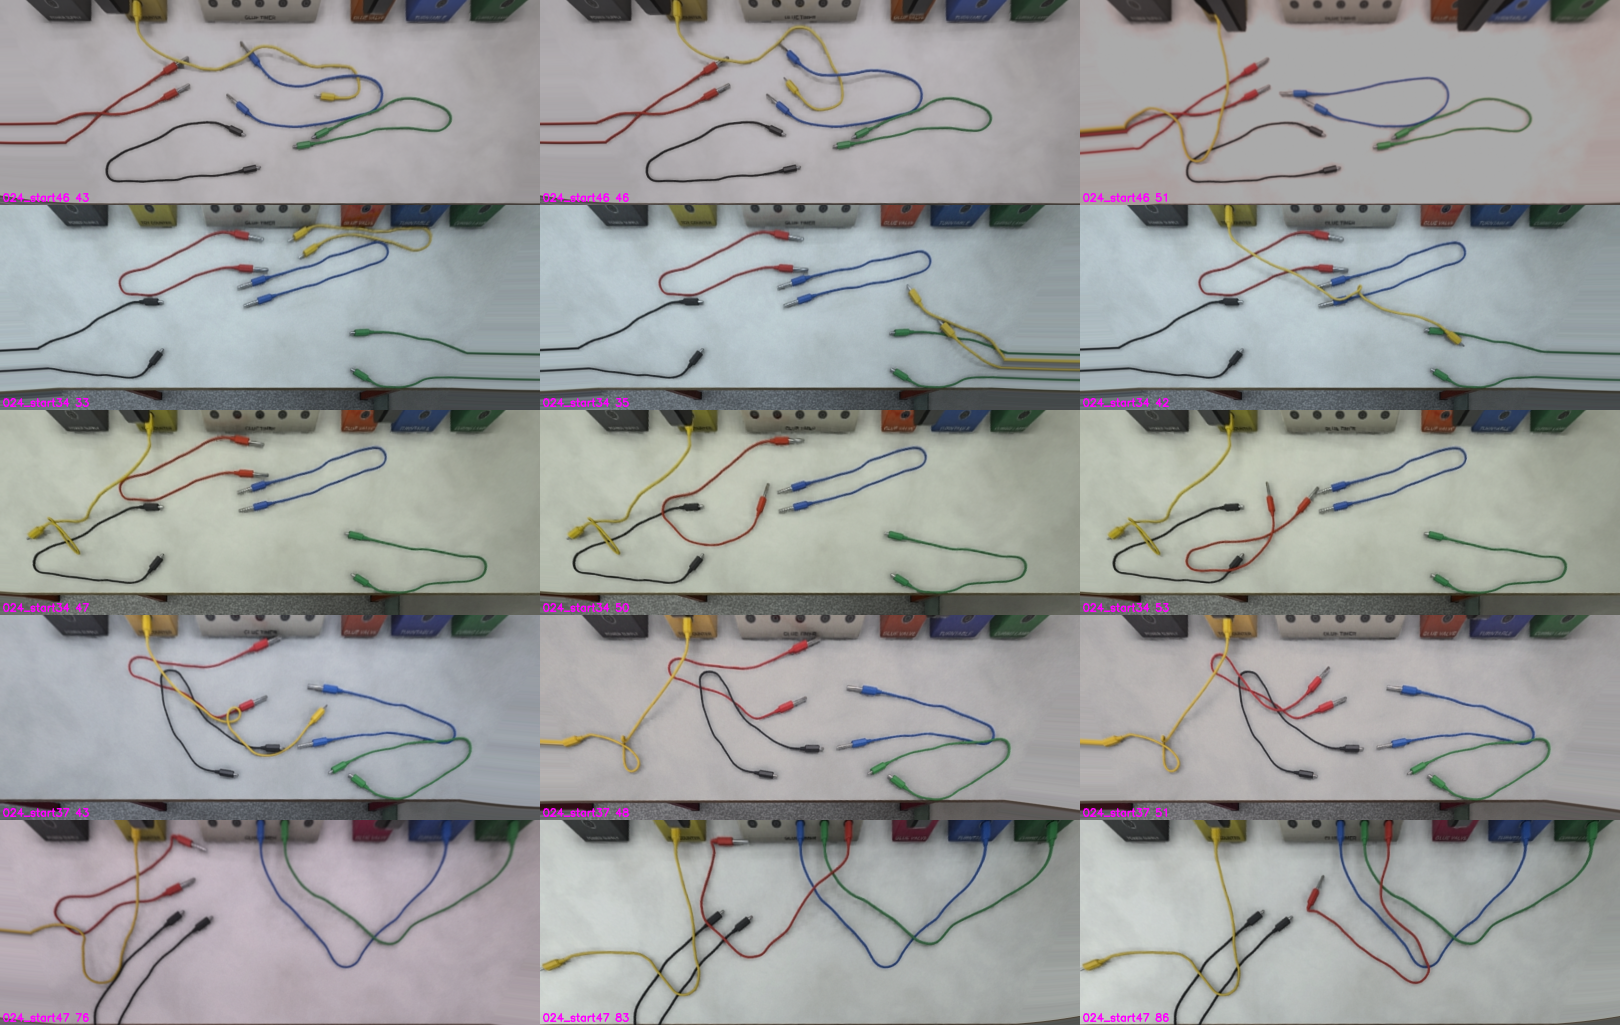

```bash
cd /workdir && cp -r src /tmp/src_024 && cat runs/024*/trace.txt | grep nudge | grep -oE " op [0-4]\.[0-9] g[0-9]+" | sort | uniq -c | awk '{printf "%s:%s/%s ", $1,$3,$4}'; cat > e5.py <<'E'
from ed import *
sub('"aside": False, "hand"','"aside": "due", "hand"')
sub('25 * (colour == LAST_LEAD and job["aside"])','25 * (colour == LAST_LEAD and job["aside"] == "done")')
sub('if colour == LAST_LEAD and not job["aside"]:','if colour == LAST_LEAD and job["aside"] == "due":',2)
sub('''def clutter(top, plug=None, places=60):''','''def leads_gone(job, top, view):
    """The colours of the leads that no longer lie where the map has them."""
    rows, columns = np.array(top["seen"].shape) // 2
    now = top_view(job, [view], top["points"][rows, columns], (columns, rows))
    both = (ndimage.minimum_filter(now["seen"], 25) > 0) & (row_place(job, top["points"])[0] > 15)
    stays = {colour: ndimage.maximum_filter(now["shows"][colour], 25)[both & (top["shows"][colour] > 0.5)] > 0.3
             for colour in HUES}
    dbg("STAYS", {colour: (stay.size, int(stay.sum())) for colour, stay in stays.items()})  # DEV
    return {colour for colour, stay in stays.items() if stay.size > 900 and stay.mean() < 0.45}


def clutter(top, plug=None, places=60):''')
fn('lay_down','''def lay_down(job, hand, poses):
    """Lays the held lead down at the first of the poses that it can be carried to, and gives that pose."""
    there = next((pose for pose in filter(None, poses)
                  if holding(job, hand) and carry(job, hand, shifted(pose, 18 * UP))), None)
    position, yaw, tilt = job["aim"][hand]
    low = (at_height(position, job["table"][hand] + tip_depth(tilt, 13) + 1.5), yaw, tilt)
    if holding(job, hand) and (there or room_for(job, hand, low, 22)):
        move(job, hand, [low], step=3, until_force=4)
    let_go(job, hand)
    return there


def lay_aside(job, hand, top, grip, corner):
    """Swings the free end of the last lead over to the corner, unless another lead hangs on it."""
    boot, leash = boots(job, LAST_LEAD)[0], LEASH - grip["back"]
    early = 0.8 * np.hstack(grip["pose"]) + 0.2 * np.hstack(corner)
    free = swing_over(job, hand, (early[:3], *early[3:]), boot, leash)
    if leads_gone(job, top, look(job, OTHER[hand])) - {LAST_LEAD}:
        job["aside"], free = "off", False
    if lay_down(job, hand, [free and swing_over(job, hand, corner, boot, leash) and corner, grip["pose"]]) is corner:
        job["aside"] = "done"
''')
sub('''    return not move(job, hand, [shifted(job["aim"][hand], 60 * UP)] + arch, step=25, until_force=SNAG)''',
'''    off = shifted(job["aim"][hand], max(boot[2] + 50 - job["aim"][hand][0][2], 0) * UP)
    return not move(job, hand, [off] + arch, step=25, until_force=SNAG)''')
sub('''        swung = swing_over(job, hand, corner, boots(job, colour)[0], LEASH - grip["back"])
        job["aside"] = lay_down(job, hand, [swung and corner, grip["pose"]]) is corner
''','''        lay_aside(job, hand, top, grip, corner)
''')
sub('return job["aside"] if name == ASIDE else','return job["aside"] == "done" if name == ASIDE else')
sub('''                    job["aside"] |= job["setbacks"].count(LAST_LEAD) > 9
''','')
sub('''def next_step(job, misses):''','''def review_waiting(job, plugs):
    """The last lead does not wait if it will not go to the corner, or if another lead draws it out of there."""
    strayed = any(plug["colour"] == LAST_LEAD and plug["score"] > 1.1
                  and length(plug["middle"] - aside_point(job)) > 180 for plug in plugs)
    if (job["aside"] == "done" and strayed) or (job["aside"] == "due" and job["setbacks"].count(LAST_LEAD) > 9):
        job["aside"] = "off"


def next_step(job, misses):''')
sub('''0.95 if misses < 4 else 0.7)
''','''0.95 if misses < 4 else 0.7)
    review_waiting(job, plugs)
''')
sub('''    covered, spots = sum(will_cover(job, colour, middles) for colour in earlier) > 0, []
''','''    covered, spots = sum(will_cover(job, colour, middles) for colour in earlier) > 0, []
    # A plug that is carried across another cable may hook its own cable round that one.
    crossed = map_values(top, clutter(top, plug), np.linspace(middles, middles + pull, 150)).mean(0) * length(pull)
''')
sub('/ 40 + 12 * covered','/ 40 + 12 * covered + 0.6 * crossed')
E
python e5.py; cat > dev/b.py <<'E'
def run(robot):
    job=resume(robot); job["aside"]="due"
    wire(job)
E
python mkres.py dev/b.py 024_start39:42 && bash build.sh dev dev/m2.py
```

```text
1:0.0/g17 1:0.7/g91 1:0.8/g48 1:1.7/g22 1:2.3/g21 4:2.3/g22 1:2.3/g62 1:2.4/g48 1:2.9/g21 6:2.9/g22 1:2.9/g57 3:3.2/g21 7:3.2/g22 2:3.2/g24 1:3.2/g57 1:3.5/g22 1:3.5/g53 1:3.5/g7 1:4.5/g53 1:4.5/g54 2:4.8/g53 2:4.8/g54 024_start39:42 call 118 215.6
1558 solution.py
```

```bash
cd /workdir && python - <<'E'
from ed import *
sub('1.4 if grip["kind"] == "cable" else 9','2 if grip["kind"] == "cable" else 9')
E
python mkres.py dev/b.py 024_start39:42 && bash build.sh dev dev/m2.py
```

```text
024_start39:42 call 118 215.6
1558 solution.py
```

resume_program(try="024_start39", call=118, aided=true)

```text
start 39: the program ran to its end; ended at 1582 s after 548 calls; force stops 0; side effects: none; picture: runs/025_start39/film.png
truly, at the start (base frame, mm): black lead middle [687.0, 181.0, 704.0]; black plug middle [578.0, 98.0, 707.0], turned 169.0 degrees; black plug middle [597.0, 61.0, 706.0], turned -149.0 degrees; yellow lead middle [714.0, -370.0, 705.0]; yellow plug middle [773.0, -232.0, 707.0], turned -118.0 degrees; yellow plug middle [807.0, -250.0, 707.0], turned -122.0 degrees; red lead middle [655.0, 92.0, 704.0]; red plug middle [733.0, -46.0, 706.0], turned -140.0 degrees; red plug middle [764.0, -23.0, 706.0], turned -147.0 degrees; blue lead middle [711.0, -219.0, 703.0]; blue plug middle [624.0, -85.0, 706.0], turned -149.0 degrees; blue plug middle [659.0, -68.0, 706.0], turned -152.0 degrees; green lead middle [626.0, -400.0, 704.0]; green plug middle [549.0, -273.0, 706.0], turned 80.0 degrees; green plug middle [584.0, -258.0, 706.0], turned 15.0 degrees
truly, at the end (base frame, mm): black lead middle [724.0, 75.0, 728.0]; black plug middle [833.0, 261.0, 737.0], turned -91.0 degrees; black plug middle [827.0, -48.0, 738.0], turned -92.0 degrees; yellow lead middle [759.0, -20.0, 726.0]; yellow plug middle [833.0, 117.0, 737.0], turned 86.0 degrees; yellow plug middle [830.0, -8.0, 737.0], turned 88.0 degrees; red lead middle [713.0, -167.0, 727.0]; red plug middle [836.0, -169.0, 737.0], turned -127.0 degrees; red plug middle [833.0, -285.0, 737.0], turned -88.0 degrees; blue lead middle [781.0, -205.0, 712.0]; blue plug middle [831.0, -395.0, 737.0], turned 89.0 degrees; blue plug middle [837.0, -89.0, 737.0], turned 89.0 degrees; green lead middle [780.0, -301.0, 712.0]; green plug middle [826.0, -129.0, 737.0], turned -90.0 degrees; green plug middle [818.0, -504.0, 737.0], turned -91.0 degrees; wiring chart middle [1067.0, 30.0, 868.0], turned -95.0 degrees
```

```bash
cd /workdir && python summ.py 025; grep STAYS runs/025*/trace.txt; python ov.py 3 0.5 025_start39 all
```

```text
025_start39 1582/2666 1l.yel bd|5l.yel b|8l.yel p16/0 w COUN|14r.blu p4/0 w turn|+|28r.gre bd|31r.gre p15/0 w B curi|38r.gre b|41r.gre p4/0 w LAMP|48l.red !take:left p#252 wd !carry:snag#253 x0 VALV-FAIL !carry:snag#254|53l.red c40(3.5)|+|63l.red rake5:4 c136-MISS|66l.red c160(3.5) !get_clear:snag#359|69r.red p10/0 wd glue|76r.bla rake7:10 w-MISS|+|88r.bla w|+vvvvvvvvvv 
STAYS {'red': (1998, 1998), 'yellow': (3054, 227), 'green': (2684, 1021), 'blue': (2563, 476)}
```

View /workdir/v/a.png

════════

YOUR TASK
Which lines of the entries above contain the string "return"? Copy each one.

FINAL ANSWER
    return {colour for colour, stay in stays.items() if stay.size > 900 and stay.mean() < 0.45}
    return there
sub('''    return not move(job, hand, [shifted(job["aim"][hand], 60 * UP)] + arch, step=25, until_force=SNAG)''',
    return not move(job, hand, [off] + arch, step=25, until_force=SNAG)''')
sub('return job["aside"] if name == ASIDE else','return job["aside"] == "done" if name == ASIDE else')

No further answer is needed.